Credit where due: House Speaker Kevin McCarthy’s passage of a party-line bill this week to raise the debt limit is his most impressive accomplishment yet. He got a good number of members who had never voted to raise the debt limit, and who swore they never would, to do so. All he had to do was lard up the bill with policy sweeteners that, for example, make it harder for poor people to get health care or food, or that make it easier for people to cheat on their taxes. High-fives all around! House Republicans’ ability to pass an opening offer puts pressure on Biden, who’s previously said he wouldn’t negotiate over lifting the debt ceiling, to engage with them. But this thing is far from over, and we’re curious about some of the sweet-talk McCarthy may have used to jam this through. South Carolina Rep. Ralph Norman—one of the guys who never votes for a debt limit increase, until this one—told Politico that “in a bid to win their support, McCarthy promised conservatives late Tuesday night that the debt ceiling bill they voted on yesterday was a floor, not a ceiling.” [Emphasis theirs.] Uhh … it was definitely a ceiling? The final bill that’s negotiated and approved by the Senate Democratic majority and the Democratic president will not be more conservative than House Republicans’ opening offer. Norman said it “will be a problem” if the bill gets watered down as the process moves along. Then a problem it will be! Bless these guys.

Rank 6

6. Ron DeSantis

You don’t think Mickey Mouse will go there? Well, Mickey Mouse just went there.

Anyone getting a little bored with this never-ending feud between Ron DeSantis and Disney? Interesting! We’re not, at all. After a year of being targeted by the Florida governor over a statement the company wrote expressing displeasure with an anti-gay law, Disney finally sued Meatball Ron this week over “retaliation.” (The lawsuit might have bad consequences, by the way). The lawsuit ensures this feud will last, potentially, for many years to come—and Republicans are tiring of it. DeSantis’ latest anti-Disney requests to the Florida Legislature, which has acted as the governor’s rubber stamp for years, have “irritated conservative Republicans loath to target private businesses,” Politico reports. In the words of one lawmaker, “we’re not the party of cancel culture. We can’t keep doing this tit for tat.” (Coincidentally, this change in tone comes as Disney lobbyists in Tallahassee are ramping up their pressure on state lawmakers.) On the presidential primary front, Nikki Haley this week urged Disney World to relocate to South Carolina. “SC’s not woke,” she tweeted, “but we’re not sanctimonious about it either.” Kevin McCarthy is gently chastising DeSantis. Florida Sen. Marco Rubio, too. We wouldn’t be surprised to see DeSantis negotiate a cease-fire before his presidential campaign gets running in earnest.

Rank 7

7. Joe Manchin

Yeah, but you can’t lose any race you don’t enter.

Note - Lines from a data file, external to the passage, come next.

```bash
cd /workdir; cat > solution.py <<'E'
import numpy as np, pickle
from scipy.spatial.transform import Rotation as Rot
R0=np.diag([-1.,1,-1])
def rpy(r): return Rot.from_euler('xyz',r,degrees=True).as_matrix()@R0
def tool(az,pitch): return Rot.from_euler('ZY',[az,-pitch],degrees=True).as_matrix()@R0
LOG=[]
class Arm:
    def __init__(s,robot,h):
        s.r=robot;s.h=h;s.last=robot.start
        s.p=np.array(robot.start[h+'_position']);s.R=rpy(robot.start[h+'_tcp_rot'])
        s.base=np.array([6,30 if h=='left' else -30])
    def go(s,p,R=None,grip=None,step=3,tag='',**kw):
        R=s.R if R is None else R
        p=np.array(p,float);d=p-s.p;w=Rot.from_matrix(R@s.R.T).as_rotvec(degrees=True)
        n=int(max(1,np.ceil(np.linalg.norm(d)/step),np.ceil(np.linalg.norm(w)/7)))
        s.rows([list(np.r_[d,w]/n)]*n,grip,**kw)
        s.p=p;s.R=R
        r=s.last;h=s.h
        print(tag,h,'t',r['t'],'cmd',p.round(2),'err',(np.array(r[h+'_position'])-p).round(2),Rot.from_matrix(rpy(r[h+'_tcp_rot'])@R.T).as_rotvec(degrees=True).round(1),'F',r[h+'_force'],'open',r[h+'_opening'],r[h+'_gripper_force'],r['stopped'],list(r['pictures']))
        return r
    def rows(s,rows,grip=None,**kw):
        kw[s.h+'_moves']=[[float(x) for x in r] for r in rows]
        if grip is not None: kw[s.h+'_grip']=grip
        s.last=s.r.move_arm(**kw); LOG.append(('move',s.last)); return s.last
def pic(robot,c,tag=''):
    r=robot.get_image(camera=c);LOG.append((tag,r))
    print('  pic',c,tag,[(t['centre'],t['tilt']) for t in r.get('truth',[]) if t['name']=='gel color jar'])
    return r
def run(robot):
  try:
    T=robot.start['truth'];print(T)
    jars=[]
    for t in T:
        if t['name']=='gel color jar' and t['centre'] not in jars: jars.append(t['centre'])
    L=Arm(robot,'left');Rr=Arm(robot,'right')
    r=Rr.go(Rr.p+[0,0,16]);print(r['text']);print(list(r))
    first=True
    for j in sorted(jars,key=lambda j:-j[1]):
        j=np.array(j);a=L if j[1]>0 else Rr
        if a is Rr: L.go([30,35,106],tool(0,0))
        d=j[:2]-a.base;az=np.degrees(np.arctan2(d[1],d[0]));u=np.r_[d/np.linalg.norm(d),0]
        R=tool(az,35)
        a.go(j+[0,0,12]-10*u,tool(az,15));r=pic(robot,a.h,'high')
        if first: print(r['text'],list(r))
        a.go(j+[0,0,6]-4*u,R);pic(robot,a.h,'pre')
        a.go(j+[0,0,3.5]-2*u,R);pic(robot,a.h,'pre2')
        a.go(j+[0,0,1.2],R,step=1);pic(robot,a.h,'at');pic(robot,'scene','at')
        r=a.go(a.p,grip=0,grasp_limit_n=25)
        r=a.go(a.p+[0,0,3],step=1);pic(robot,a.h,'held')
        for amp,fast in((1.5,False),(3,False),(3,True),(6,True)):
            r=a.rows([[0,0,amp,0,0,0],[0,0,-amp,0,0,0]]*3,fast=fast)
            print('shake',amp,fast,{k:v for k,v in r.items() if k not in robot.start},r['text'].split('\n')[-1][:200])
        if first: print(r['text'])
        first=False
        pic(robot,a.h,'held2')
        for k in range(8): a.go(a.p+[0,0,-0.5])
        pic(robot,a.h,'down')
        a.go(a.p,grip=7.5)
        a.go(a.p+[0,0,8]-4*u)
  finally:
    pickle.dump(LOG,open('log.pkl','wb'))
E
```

As the Surge wrote in a separate piece this week, West Virginia Sen. Joe Manchin is having a bit of a meltdown as his luck appears to be running out. Should he run for Senate, he’d run down-ballot of a Republican presidential nominee who’s going to win the state by 40 points. The worse news for Manchin this week was that national Republicans successfully recruited popular West Virginia Gov. Jim Justice to run against Manchin (should Justice clear his primary). Manchin is exuding panic in everything he does these days, from his threat to try to repeal his own signature bill from last year, the Inflation Reduction Act, to his vitriolic statements against the radical left-wing Biden administration. If he opts against running for Senate reelection, he could also run for president as an independent—the sprightly “youth” option who’d be 77 upon entering office. In a statement on Thursday night, Manchin said, “make no mistake, I will win any race I enter.” Sure, sure. And the Surge guarantees we would win any Kentucky Derby race we entered, on foot. We’re pretty busy that weekend, though.